Saturday, May 5, 2012

World War 2: Losing Faith in Everything

A lot of people think that world war 2 was some big event (randomly choosing world war 2 here, take any destructive event in history), but that they can just ignore it. They'll say "oh that was terrible" but they'll immediately forget about it later. I felt very affected by it.

Going to the crux of the matter, today we watched a video about various Japanese civilians, some of whom vaporized during the bombings of Hiroshima and Nagasaki. Then when we made a deeper study of the holocaust: that further diminishes your faith in humanity. Historians will forever take opposing sides on this matter, speaking of it as either "there was an ABSOLUTE necessity to use the a-bombs because otherwise american lives would have been lost" or etc. But we won't speak from a historian's standpoint. From their perspective, we will only consider the various goods done to one country rather than a cohesive whole. In that sense, history makes you lose sight of the shore. So instead, consider eternity itself, and question the motives, which throughout history, appear again and again in the actions of tyrants, common people, kings, and democracies. And the whole crux of the matter is not whether it will benefit a particular group of people or etc. It is why such an action, be it the holocaust or the a-bombs, is even necessary.

You can keep debating how necessary some of these actions in history were. We take a step out of these very narrow-minded concepts of "you", "i", "this country", or "that country". Whether or not the USA  wins or Japan does hardly matters from this broad perspective, as whichever nation suffers, and whichever nation cries out in victory in seeing its hated enemy fall at last only hurts you profoundly, as it means the loss of humanity as a whole. Think of the human body, an analogy for the universe. If various antibodies/cells in the human body began killing each other, what would it mean?

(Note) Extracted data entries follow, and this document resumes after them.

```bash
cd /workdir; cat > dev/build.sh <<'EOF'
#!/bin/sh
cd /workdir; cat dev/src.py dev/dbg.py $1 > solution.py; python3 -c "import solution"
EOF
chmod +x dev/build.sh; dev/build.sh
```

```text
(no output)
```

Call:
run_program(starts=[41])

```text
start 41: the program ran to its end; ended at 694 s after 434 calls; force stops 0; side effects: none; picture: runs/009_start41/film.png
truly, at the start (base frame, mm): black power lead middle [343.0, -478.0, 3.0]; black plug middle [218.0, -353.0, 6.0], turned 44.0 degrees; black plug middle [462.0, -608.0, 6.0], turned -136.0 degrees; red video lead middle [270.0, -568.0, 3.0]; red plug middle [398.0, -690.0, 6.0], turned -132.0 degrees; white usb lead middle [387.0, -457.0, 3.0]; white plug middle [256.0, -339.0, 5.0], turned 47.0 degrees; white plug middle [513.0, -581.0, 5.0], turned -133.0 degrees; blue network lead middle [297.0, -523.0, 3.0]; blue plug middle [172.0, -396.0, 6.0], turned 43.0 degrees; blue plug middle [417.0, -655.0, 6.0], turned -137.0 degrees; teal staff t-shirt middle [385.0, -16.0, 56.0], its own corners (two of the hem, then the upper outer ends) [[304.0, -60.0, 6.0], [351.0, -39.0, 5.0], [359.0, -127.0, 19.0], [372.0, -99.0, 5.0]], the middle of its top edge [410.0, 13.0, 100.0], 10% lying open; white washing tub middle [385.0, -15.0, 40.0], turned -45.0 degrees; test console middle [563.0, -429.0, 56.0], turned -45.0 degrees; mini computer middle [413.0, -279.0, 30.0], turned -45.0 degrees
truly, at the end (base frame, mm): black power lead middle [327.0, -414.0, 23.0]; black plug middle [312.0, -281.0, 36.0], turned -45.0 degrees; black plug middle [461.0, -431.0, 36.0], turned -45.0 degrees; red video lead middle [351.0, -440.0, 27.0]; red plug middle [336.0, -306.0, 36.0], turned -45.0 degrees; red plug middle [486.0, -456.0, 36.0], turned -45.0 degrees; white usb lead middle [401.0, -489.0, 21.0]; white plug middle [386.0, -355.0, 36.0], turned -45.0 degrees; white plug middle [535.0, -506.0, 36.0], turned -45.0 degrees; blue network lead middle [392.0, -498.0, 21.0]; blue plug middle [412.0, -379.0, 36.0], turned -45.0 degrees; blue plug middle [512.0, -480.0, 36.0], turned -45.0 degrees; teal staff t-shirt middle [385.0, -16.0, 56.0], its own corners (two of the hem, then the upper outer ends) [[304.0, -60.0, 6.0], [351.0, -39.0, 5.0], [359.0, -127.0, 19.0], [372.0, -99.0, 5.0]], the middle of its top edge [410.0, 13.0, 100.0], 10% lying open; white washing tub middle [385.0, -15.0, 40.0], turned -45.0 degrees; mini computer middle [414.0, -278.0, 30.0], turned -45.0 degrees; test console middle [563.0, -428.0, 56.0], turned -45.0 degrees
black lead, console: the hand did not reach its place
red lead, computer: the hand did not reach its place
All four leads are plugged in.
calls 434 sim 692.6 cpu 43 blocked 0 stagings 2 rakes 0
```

The destruction of the human body. Because the anti-bodies have lost a sense of the whole. And humans so often do that that it feels, at times, quite, quite sick that we can reduce the collapse of this universal, whole purpose to a few marginal and short-sighted thoughts of whether it strategically affects this country, or that country.
I've been thinking about this the whole day, because to me it's incredibly depressing. When you find that humanity is so shortsighted and people are so unmindful of others (which they so often are, even here, away from the countless horrific events that happened in the past) you begin losing faith in humanity. And like a desperate man who has been starved of something fulfilling in life, you find that ideals beyond humanity hold the greater attraction than the world of normal people, who it seems can hardly look past this idea of "you" and "i".